WASHINGTON—Last evening, a Texas federal district court further delayed the Biden administration’s attempt to end the Trump-era program, known as Remain in Mexico, of returning asylum-seekers who crossed the border illegally to Mexico to wait there, rather than in the United States, for their asylum hearings. The Immigration Reform Law Institute (IRLI) had filed a friend-of-the-court brief in the case urging that result.
The decision is the latest episode of a long-running case that, so far, has blocked the administration from ending Remain in Mexico. The states of Texas and Missouri, supported by both IRLI and IRLI’s national network of attorneys, Attorneys United for a Secure America, first won the resumption of the program in the same district court that issued last evening’s ruling. Then the U.S. Supreme Court, after refusing to suspend that resumption, later found that a federal statute stripped the district court of jurisdiction to order that resumption through an injunction, and remanded the case to the district court for further proceedings.

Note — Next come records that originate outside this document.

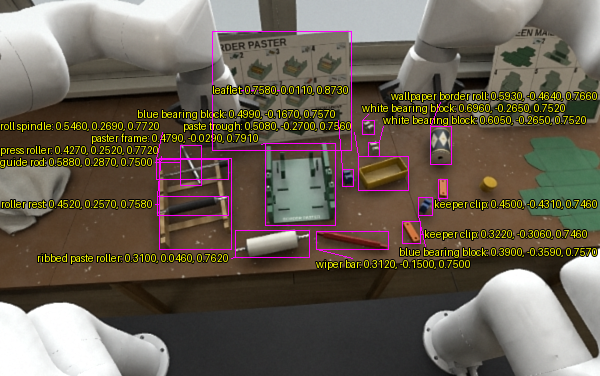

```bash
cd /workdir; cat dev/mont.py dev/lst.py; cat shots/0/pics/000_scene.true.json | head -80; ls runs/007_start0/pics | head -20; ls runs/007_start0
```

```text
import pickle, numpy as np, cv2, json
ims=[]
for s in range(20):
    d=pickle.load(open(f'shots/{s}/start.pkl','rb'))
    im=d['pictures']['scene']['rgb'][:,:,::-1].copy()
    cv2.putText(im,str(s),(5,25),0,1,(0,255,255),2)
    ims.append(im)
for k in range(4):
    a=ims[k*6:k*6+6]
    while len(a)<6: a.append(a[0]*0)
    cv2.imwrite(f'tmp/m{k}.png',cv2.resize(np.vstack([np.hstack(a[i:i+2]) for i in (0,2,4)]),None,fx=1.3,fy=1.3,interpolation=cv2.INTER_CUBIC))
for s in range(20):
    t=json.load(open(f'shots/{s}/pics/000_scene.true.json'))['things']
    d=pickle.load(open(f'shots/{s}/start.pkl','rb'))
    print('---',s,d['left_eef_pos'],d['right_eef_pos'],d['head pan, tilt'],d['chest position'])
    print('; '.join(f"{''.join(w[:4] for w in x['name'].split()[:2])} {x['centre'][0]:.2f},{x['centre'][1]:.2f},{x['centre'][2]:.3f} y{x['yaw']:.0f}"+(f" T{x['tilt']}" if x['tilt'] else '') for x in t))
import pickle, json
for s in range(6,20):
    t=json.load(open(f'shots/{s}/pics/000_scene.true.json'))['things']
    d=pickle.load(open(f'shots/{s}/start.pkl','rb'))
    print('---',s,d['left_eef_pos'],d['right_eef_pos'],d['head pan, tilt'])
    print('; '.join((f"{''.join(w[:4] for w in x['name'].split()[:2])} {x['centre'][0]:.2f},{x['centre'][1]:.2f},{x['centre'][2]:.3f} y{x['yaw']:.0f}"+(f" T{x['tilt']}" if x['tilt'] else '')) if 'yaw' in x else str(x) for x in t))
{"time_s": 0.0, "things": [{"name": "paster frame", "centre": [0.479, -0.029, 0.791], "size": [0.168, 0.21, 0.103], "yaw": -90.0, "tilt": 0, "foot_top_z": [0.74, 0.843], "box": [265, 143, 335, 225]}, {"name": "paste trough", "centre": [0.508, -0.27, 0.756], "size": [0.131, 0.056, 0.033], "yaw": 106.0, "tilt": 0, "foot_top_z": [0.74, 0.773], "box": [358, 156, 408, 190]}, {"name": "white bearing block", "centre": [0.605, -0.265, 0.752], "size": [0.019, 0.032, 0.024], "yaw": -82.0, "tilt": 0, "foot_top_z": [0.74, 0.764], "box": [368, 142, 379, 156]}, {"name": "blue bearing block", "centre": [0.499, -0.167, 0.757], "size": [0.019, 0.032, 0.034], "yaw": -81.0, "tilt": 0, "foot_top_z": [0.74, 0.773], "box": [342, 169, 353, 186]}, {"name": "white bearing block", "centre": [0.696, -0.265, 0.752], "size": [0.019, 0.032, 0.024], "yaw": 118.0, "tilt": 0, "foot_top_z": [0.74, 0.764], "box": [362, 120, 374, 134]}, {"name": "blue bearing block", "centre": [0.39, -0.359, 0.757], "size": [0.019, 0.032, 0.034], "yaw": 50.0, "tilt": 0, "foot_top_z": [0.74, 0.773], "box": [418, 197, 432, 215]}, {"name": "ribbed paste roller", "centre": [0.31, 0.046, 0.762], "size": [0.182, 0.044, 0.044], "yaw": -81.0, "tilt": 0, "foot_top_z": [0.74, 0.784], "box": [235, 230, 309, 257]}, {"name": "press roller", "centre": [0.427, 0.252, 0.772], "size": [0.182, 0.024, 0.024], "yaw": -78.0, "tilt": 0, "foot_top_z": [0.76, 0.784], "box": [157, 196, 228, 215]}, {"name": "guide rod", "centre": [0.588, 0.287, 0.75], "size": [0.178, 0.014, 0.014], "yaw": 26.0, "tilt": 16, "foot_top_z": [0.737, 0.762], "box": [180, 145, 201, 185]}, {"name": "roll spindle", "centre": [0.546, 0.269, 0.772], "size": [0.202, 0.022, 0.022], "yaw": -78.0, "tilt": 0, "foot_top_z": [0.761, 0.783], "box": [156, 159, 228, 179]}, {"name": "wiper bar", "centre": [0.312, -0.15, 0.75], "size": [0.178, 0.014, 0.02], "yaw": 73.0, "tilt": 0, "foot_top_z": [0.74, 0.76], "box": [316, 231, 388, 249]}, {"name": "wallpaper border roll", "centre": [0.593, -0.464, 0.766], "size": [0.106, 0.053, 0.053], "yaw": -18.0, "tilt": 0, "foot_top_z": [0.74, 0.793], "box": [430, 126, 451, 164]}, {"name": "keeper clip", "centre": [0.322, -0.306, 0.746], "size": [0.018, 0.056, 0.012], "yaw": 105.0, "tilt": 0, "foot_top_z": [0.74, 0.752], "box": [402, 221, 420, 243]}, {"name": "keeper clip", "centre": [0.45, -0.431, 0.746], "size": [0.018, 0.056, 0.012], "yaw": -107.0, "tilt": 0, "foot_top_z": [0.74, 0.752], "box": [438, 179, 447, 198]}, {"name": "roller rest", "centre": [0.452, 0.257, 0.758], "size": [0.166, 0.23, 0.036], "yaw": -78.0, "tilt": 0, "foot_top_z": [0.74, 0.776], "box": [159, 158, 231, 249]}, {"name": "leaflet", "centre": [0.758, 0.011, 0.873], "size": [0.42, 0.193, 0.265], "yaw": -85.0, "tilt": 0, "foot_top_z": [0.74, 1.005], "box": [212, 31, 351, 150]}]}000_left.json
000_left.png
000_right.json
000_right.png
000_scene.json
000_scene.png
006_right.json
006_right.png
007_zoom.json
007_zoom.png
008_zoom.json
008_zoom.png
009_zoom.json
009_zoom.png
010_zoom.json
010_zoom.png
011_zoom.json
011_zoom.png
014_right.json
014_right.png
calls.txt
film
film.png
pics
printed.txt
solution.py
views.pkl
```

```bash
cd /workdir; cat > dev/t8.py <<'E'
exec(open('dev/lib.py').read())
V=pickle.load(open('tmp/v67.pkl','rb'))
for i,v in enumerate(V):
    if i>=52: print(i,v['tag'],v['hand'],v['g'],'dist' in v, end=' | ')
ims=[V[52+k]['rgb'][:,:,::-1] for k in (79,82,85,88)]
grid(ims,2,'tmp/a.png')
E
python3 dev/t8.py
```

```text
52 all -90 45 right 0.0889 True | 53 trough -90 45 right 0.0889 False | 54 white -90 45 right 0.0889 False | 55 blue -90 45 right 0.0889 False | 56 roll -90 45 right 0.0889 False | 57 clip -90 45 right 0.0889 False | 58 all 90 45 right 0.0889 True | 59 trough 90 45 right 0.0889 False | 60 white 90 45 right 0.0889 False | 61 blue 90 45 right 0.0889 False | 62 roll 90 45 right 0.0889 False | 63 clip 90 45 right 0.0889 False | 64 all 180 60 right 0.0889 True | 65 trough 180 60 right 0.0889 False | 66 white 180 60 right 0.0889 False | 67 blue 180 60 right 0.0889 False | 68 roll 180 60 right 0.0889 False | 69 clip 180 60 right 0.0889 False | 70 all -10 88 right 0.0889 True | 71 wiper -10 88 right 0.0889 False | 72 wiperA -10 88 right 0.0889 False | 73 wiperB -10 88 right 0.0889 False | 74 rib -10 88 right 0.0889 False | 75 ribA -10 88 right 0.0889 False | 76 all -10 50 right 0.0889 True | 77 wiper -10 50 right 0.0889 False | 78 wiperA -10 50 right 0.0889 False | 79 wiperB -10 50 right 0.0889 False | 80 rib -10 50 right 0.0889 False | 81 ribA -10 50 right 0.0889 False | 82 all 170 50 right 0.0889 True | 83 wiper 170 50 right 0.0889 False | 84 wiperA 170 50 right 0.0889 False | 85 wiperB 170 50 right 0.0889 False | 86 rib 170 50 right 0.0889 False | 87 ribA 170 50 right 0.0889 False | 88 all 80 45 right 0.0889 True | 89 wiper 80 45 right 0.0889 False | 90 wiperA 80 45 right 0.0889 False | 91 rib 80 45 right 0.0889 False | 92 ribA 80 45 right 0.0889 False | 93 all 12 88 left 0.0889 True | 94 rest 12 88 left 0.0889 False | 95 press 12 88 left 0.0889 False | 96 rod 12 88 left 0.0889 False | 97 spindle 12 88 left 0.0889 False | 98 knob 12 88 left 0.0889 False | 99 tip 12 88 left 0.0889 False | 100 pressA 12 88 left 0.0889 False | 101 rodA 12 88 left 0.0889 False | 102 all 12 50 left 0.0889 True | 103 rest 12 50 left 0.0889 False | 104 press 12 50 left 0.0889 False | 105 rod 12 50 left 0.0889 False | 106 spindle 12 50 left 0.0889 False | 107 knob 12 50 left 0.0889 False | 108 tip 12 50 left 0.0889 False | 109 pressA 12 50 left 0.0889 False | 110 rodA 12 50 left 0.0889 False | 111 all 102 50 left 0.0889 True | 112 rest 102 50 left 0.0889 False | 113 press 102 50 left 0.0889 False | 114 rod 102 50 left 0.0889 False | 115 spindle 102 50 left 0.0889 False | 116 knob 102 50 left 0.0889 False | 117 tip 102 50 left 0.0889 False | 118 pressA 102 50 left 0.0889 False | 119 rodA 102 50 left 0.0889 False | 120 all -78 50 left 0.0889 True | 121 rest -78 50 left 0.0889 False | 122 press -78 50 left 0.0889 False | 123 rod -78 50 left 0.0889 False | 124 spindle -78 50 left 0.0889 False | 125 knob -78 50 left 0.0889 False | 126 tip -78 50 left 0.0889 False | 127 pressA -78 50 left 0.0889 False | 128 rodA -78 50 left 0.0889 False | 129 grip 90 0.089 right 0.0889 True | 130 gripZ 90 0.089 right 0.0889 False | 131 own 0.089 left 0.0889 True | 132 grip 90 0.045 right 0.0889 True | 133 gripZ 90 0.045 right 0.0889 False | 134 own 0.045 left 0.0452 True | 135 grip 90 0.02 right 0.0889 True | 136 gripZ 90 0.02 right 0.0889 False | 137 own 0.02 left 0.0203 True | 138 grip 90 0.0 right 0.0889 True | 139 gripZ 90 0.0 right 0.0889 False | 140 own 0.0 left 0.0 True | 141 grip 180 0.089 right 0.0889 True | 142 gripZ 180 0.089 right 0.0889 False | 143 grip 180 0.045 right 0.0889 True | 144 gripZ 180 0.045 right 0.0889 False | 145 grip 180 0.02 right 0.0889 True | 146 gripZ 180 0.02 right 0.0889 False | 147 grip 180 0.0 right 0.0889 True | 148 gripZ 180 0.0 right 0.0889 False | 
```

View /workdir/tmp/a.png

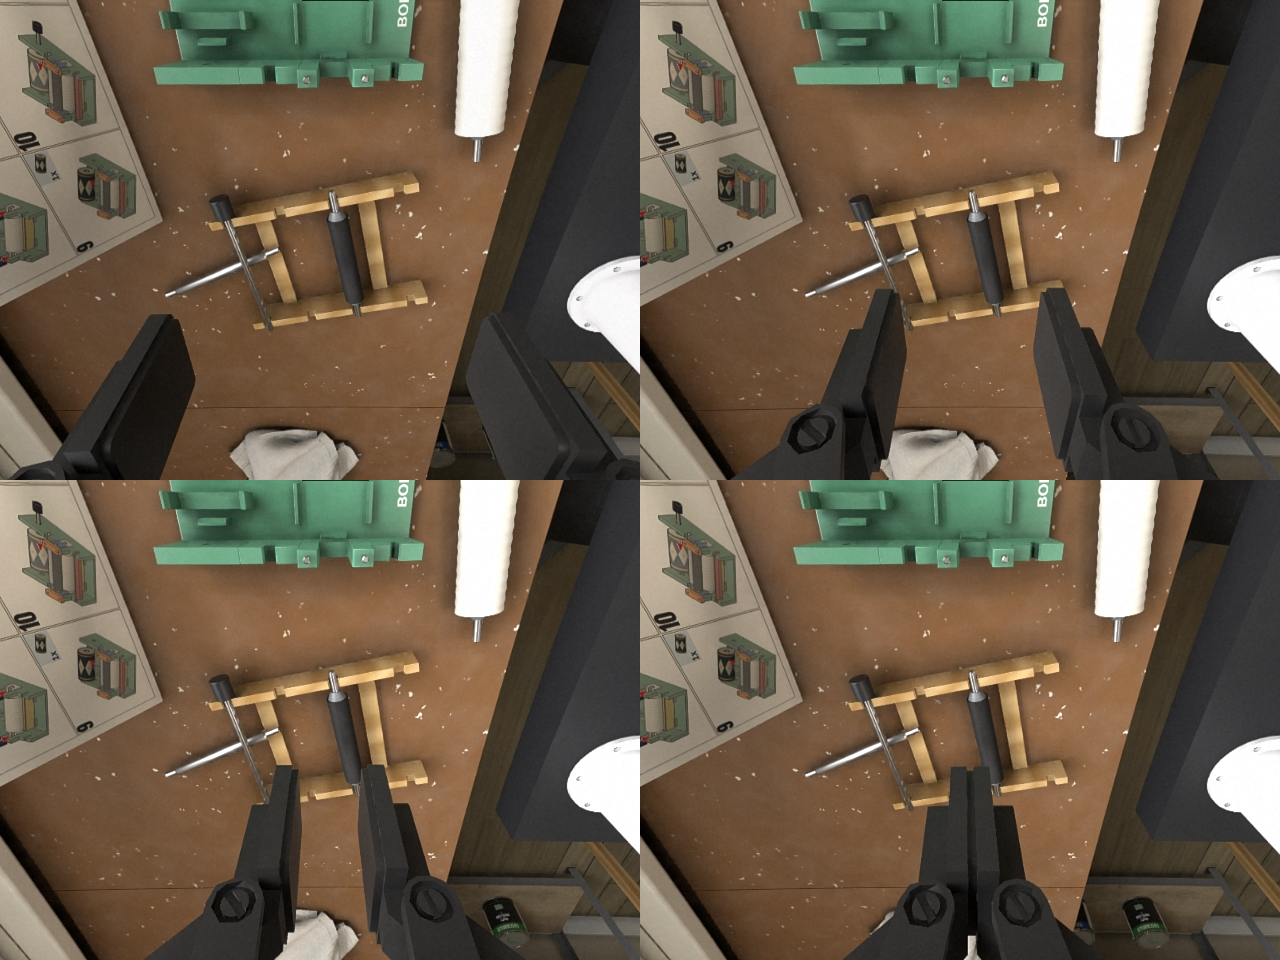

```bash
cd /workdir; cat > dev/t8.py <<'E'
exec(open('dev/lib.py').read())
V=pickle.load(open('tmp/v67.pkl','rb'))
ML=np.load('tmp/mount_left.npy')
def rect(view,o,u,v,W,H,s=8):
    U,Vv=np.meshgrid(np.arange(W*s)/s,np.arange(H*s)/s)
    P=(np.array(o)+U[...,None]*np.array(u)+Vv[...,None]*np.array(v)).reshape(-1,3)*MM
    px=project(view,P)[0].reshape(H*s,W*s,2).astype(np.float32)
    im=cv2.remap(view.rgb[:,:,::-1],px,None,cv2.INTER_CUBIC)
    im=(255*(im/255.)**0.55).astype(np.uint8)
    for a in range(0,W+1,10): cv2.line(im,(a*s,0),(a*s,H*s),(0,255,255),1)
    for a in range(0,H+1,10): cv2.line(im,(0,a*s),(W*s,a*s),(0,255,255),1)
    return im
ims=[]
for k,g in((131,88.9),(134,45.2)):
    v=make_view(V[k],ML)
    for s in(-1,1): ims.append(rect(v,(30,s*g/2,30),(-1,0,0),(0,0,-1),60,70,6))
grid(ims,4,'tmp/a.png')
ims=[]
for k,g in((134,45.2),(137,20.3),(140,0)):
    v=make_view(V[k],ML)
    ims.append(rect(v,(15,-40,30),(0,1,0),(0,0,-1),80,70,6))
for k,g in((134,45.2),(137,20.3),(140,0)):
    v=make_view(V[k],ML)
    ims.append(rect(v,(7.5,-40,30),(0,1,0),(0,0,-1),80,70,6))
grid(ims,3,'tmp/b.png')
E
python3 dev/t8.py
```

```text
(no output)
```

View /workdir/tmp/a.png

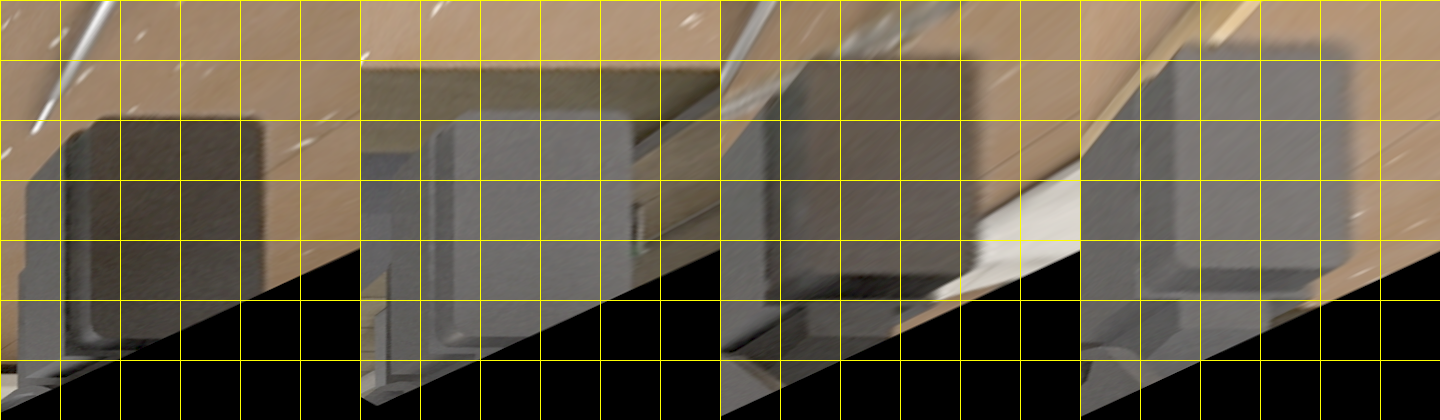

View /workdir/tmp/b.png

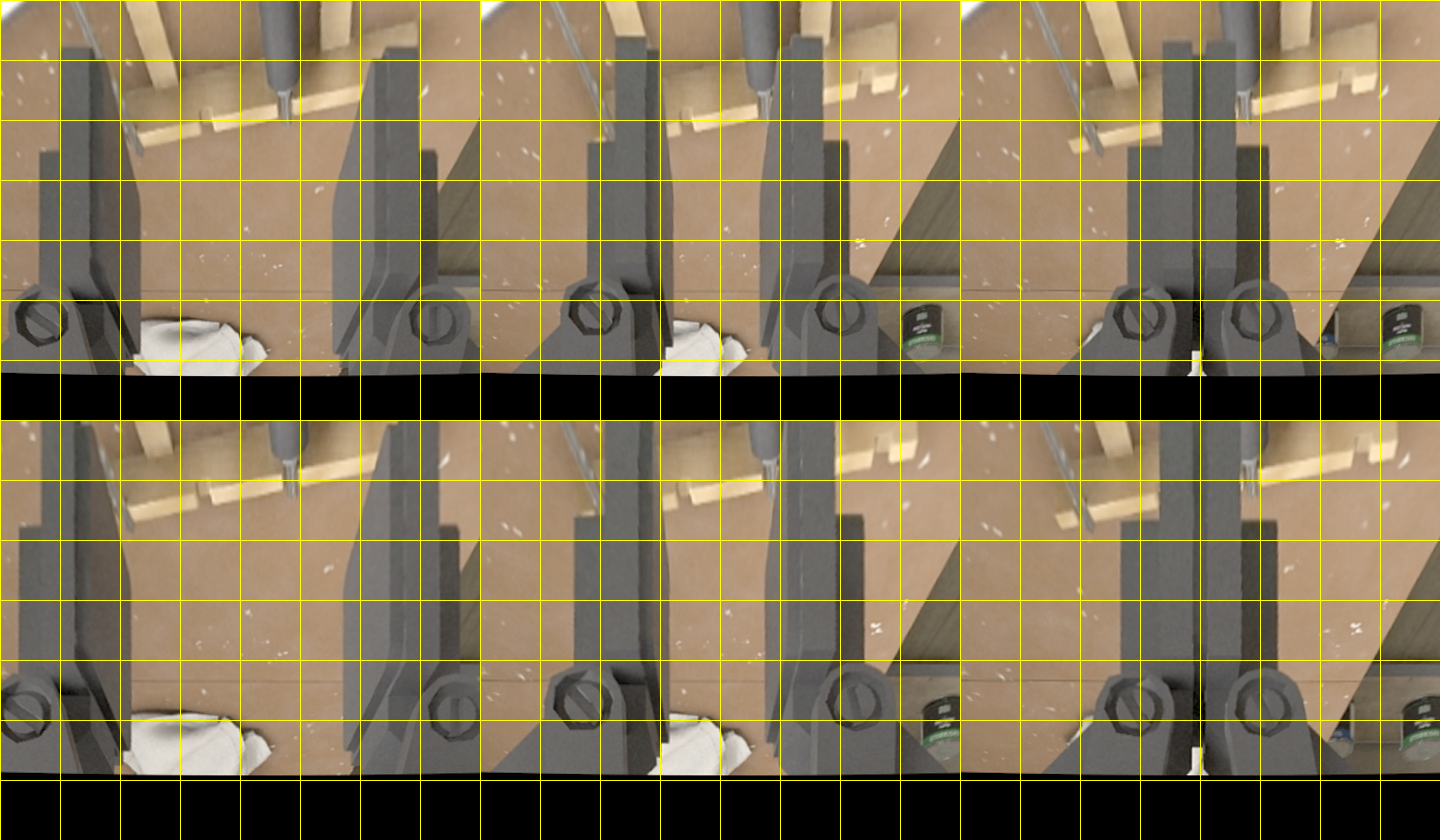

In its brief before last evening’s decision, IRLI had argued that the administration was obligated to consider, but never did consider, how continuing Remain in Mexico would help it fulfill the purposes of immigration law, one of which is the reduction of migrant flows and the achievement of operational control of the border.
In last evening’s order, the court agreed with this point in finding that the administration was unlikely to succeed on the merits of the case. The court found that the administration did not act rationally (as required by federal law) when it tried to end Remain in Mexico, because it failed to consider how continuing the program would help it reach the goals of immigration law. Even though the administration admitted that the program reduced illegal-alien flows and asylum claims lacking in merit, it failed to consider, for example, the obvious point that keeping it going would help the administration meet its legal obligations to detain illegal aliens (because there would be fewer of them to detain) and confine its exercise of its parole authority within the limits set by Congress.
“President Trump put in place a set of policies, including Remain in Mexico, that brought operational control of the border within sight,” said Dale L. Wilcox, executive director and general counsel of IRLI. “In undoing these policies, the current administration cannot help but act irrationally, because it is going against the goals of Congress. When an administration is at war with the policies behind the law, that is not just a policy difference—it is a legal problem. We are pleased the court clearly saw this, and blocked this irrational end of a vital program.”
The case is State of Texas, State of Missouri v. Biden, No. 2:21-cv-00067 (N.D. Tex.).